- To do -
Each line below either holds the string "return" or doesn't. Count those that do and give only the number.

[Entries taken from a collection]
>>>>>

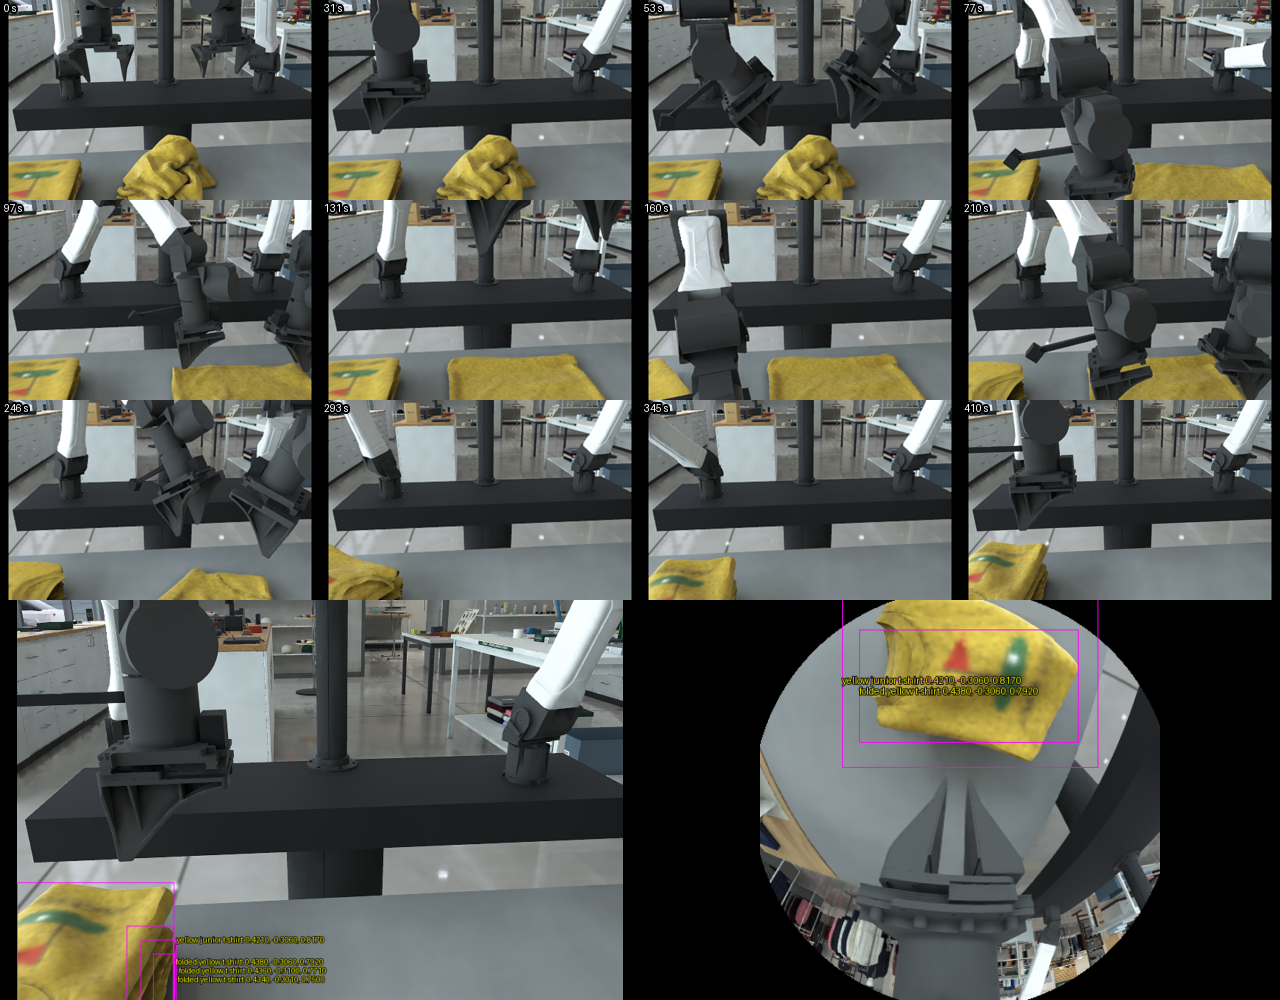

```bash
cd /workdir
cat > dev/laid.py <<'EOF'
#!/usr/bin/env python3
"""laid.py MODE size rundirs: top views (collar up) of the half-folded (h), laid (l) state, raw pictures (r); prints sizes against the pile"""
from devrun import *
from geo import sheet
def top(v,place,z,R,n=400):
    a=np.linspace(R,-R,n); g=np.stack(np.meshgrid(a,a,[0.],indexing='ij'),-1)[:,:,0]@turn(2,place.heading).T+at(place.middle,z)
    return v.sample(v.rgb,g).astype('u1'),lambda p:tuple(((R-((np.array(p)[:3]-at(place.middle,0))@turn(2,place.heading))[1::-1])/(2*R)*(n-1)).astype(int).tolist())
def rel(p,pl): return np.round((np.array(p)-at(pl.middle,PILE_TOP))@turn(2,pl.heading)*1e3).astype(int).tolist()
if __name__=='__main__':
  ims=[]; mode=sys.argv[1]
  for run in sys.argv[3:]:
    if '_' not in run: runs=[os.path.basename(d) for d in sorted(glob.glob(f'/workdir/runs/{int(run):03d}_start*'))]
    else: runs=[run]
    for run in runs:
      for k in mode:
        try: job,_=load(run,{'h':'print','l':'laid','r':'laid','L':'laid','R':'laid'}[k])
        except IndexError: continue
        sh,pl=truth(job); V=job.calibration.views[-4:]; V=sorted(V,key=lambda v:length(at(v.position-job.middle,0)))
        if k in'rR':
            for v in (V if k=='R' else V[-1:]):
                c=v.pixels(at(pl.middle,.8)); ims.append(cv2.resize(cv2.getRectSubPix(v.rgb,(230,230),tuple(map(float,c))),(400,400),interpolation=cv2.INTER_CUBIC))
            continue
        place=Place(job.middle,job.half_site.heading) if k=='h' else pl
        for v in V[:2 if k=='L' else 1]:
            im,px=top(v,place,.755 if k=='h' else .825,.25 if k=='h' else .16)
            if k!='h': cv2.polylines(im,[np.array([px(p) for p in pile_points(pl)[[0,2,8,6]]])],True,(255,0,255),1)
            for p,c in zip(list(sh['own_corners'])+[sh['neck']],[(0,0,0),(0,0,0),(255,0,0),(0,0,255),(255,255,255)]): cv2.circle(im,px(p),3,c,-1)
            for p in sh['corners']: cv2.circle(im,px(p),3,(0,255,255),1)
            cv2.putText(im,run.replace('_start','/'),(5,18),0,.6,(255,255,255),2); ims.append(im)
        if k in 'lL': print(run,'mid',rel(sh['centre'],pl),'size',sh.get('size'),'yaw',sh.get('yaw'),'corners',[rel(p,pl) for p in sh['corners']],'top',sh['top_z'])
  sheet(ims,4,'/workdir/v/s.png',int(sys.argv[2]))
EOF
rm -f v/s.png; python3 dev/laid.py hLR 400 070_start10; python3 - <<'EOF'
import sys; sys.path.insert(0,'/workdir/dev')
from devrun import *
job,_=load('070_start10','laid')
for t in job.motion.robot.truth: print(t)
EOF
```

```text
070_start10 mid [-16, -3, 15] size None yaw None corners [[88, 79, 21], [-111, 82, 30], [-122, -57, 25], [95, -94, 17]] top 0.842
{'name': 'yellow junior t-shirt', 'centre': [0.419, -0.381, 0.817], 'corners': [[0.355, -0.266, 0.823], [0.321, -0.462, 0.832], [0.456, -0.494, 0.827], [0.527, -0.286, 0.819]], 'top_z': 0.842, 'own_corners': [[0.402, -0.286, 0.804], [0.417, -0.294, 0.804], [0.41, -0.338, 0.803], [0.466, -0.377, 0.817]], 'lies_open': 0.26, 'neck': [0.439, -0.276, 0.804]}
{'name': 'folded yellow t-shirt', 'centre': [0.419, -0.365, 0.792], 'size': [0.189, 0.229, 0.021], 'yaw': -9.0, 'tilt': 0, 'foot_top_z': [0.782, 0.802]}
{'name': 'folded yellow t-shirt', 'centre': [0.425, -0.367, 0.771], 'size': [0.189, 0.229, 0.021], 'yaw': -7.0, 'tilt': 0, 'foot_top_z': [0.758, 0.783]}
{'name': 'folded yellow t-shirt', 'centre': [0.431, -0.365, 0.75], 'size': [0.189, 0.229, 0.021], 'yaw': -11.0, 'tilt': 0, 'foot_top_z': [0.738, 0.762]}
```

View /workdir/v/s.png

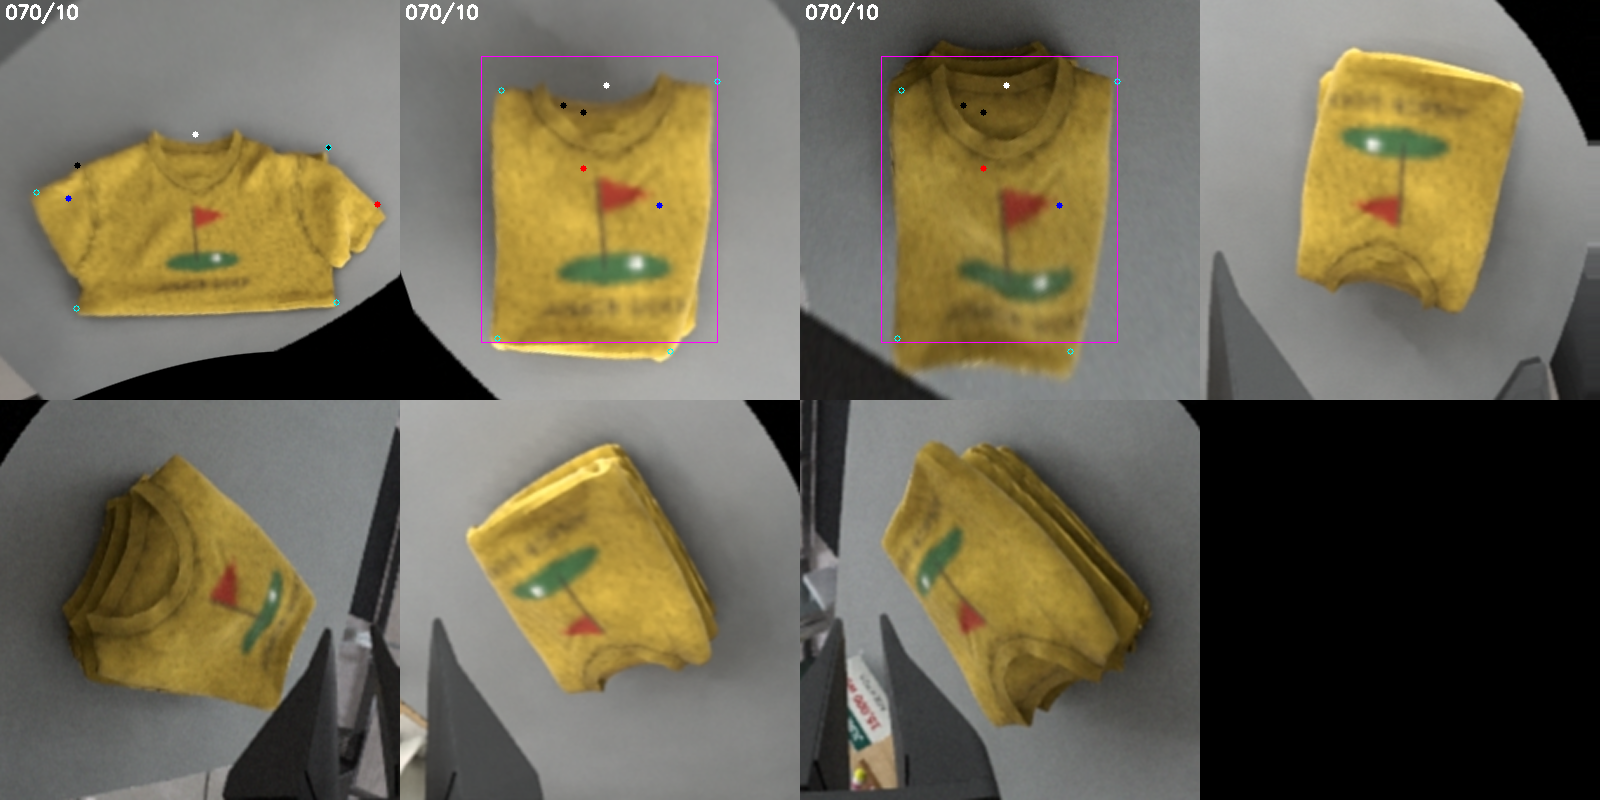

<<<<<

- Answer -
2